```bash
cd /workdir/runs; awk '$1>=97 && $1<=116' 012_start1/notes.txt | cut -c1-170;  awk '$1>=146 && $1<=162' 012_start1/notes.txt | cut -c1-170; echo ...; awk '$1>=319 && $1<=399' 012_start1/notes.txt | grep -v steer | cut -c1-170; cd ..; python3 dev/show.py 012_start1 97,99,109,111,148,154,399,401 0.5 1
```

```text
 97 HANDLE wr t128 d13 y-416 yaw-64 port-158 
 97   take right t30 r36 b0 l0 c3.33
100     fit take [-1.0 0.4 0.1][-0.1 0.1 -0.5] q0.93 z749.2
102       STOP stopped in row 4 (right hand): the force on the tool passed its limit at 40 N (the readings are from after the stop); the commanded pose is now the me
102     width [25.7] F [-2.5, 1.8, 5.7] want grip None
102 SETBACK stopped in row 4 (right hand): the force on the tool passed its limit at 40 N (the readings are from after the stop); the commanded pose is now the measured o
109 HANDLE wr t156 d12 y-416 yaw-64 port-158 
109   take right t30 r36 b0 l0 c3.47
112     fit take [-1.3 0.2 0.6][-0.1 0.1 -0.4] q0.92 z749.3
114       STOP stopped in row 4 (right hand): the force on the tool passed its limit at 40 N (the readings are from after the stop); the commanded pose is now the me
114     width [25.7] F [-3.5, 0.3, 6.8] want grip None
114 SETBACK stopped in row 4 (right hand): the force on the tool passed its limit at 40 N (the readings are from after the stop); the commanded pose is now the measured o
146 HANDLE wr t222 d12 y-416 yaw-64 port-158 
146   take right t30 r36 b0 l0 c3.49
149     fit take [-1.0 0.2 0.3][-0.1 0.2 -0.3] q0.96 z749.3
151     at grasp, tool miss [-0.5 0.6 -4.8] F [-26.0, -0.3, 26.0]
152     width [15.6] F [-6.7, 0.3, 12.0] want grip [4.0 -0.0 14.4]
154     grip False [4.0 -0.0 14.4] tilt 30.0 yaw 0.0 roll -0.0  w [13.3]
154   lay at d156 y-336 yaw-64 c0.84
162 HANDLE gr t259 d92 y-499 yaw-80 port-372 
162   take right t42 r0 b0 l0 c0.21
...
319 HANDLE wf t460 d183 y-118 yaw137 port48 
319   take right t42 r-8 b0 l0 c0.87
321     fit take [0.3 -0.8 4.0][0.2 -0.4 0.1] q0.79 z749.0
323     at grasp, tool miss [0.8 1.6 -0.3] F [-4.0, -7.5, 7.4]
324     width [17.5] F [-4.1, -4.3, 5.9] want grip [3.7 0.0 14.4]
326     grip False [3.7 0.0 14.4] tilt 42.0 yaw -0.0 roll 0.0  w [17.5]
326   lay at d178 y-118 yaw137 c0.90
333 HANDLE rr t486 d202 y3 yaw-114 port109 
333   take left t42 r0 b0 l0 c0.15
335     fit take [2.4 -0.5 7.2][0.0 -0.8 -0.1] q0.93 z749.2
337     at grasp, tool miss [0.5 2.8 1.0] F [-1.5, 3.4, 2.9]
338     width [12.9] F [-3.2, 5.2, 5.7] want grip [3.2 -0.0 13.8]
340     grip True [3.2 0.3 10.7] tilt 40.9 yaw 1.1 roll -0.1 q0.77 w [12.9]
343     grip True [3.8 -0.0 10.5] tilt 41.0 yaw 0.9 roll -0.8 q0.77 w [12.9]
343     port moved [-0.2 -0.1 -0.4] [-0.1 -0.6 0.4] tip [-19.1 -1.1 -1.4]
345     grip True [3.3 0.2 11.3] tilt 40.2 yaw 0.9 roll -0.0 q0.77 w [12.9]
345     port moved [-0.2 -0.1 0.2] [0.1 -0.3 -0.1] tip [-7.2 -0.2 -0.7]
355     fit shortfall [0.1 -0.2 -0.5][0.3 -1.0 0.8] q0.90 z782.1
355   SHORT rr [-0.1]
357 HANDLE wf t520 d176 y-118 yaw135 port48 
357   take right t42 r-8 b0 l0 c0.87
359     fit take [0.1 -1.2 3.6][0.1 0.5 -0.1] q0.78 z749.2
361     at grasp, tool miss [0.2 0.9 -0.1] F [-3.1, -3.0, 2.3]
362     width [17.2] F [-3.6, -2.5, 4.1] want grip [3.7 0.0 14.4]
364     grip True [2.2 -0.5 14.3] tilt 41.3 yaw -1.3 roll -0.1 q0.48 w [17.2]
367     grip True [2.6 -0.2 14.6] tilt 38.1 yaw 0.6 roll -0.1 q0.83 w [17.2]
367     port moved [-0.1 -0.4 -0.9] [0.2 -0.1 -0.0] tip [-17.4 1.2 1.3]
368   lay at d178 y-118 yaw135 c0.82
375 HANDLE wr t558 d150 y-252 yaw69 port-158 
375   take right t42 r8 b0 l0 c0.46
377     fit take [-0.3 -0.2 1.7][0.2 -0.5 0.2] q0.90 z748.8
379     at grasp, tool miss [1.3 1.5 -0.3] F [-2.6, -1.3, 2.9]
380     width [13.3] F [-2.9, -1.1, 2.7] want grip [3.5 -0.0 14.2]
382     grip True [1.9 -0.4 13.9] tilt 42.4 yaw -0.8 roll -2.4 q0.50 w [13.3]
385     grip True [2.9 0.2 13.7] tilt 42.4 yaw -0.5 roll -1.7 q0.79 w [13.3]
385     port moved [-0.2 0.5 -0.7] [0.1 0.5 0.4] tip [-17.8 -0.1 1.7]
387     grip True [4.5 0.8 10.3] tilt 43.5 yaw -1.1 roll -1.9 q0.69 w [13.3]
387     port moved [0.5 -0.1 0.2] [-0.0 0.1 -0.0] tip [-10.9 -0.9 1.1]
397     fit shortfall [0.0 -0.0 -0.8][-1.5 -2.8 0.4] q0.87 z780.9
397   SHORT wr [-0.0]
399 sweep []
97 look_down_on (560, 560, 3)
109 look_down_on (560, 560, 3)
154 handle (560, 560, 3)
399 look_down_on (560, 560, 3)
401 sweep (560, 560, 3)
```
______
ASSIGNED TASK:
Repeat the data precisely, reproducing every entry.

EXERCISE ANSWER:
```bash
cd /workdir/runs; awk '$1>=97 && $1<=116' 012_start1/notes.txt | cut -c1-170;  awk '$1>=146 && $1<=162' 012_start1/notes.txt | cut -c1-170; echo ...; awk '$1>=319 && $1<=399' 012_start1/notes.txt | grep -v steer | cut -c1-170; cd ..; python3 dev/show.py 012_start1 97,99,109,111,148,154,399,401 0.5 1
```

```text
 97 HANDLE wr t128 d13 y-416 yaw-64 port-158 
 97   take right t30 r36 b0 l0 c3.33
100     fit take [-1.0 0.4 0.1][-0.1 0.1 -0.5] q0.93 z749.2
102       STOP stopped in row 4 (right hand): the force on the tool passed its limit at 40 N (the readings are from after the stop); the commanded pose is now the me
102     width [25.7] F [-2.5, 1.8, 5.7] want grip None
102 SETBACK stopped in row 4 (right hand): the force on the tool passed its limit at 40 N (the readings are from after the stop); the commanded pose is now the measured o
109 HANDLE wr t156 d12 y-416 yaw-64 port-158 
109   take right t30 r36 b0 l0 c3.47
112     fit take [-1.3 0.2 0.6][-0.1 0.1 -0.4] q0.92 z749.3
114       STOP stopped in row 4 (right hand): the force on the tool passed its limit at 40 N (the readings are from after the stop); the commanded pose is now the me
114     width [25.7] F [-3.5, 0.3, 6.8] want grip None
114 SETBACK stopped in row 4 (right hand): the force on the tool passed its limit at 40 N (the readings are from after the stop); the commanded pose is now the measured o
146 HANDLE wr t222 d12 y-416 yaw-64 port-158 
146   take right t30 r36 b0 l0 c3.49
149     fit take [-1.0 0.2 0.3][-0.1 0.2 -0.3] q0.96 z749.3
151     at grasp, tool miss [-0.5 0.6 -4.8] F [-26.0, -0.3, 26.0]
152     width [15.6] F [-6.7, 0.3, 12.0] want grip [4.0 -0.0 14.4]
154     grip False [4.0 -0.0 14.4] tilt 30.0 yaw 0.0 roll -0.0  w [13.3]
154   lay at d156 y-336 yaw-64 c0.84
162 HANDLE gr t259 d92 y-499 yaw-80 port-372 
162   take right t42 r0 b0 l0 c0.21
...
319 HANDLE wf t460 d183 y-118 yaw137 port48 
319   take right t42 r-8 b0 l0 c0.87
321     fit take [0.3 -0.8 4.0][0.2 -0.4 0.1] q0.79 z749.0
323     at grasp, tool miss [0.8 1.6 -0.3] F [-4.0, -7.5, 7.4]
324     width [17.5] F [-4.1, -4.3, 5.9] want grip [3.7 0.0 14.4]
326     grip False [3.7 0.0 14.4] tilt 42.0 yaw -0.0 roll 0.0  w [17.5]
326   lay at d178 y-118 yaw137 c0.90
333 HANDLE rr t486 d202 y3 yaw-114 port109 
333   take left t42 r0 b0 l0 c0.15
335     fit take [2.4 -0.5 7.2][0.0 -0.8 -0.1] q0.93 z749.2
337     at grasp, tool miss [0.5 2.8 1.0] F [-1.5, 3.4, 2.9]
338     width [12.9] F [-3.2, 5.2, 5.7] want grip [3.2 -0.0 13.8]
340     grip True [3.2 0.3 10.7] tilt 40.9 yaw 1.1 roll -0.1 q0.77 w [12.9]
343     grip True [3.8 -0.0 10.5] tilt 41.0 yaw 0.9 roll -0.8 q0.77 w [12.9]
343     port moved [-0.2 -0.1 -0.4] [-0.1 -0.6 0.4] tip [-19.1 -1.1 -1.4]
345     grip True [3.3 0.2 11.3] tilt 40.2 yaw 0.9 roll -0.0 q0.77 w [12.9]
345     port moved [-0.2 -0.1 0.2] [0.1 -0.3 -0.1] tip [-7.2 -0.2 -0.7]
355     fit shortfall [0.1 -0.2 -0.5][0.3 -1.0 0.8] q0.90 z782.1
355   SHORT rr [-0.1]
357 HANDLE wf t520 d176 y-118 yaw135 port48 
357   take right t42 r-8 b0 l0 c0.87
359     fit take [0.1 -1.2 3.6][0.1 0.5 -0.1] q0.78 z749.2
361     at grasp, tool miss [0.2 0.9 -0.1] F [-3.1, -3.0, 2.3]
362     width [17.2] F [-3.6, -2.5, 4.1] want grip [3.7 0.0 14.4]
364     grip True [2.2 -0.5 14.3] tilt 41.3 yaw -1.3 roll -0.1 q0.48 w [17.2]
367     grip True [2.6 -0.2 14.6] tilt 38.1 yaw 0.6 roll -0.1 q0.83 w [17.2]
367     port moved [-0.1 -0.4 -0.9] [0.2 -0.1 -0.0] tip [-17.4 1.2 1.3]
368   lay at d178 y-118 yaw135 c0.82
375 HANDLE wr t558 d150 y-252 yaw69 port-158 
375   take right t42 r8 b0 l0 c0.46
377     fit take [-0.3 -0.2 1.7][0.2 -0.5 0.2] q0.90 z748.8
379     at grasp, tool miss [1.3 1.5 -0.3] F [-2.6, -1.3, 2.9]
380     width [13.3] F [-2.9, -1.1, 2.7] want grip [3.5 -0.0 14.2]
382     grip True [1.9 -0.4 13.9] tilt 42.4 yaw -0.8 roll -2.4 q0.50 w [13.3]
385     grip True [2.9 0.2 13.7] tilt 42.4 yaw -0.5 roll -1.7 q0.79 w [13.3]
385     port moved [-0.2 0.5 -0.7] [0.1 0.5 0.4] tip [-17.8 -0.1 1.7]
387     grip True [4.5 0.8 10.3] tilt 43.5 yaw -1.1 roll -1.9 q0.69 w [13.3]
387     port moved [0.5 -0.1 0.2] [-0.0 0.1 -0.0] tip [-10.9 -0.9 1.1]
397     fit shortfall [0.0 -0.0 -0.8][-1.5 -2.8 0.4] q0.87 z780.9
397   SHORT wr [-0.0]
399 sweep []
97 look_down_on (560, 560, 3)
109 look_down_on (560, 560, 3)
154 handle (560, 560, 3)
399 look_down_on (560, 560, 3)
401 sweep (560, 560, 3)
```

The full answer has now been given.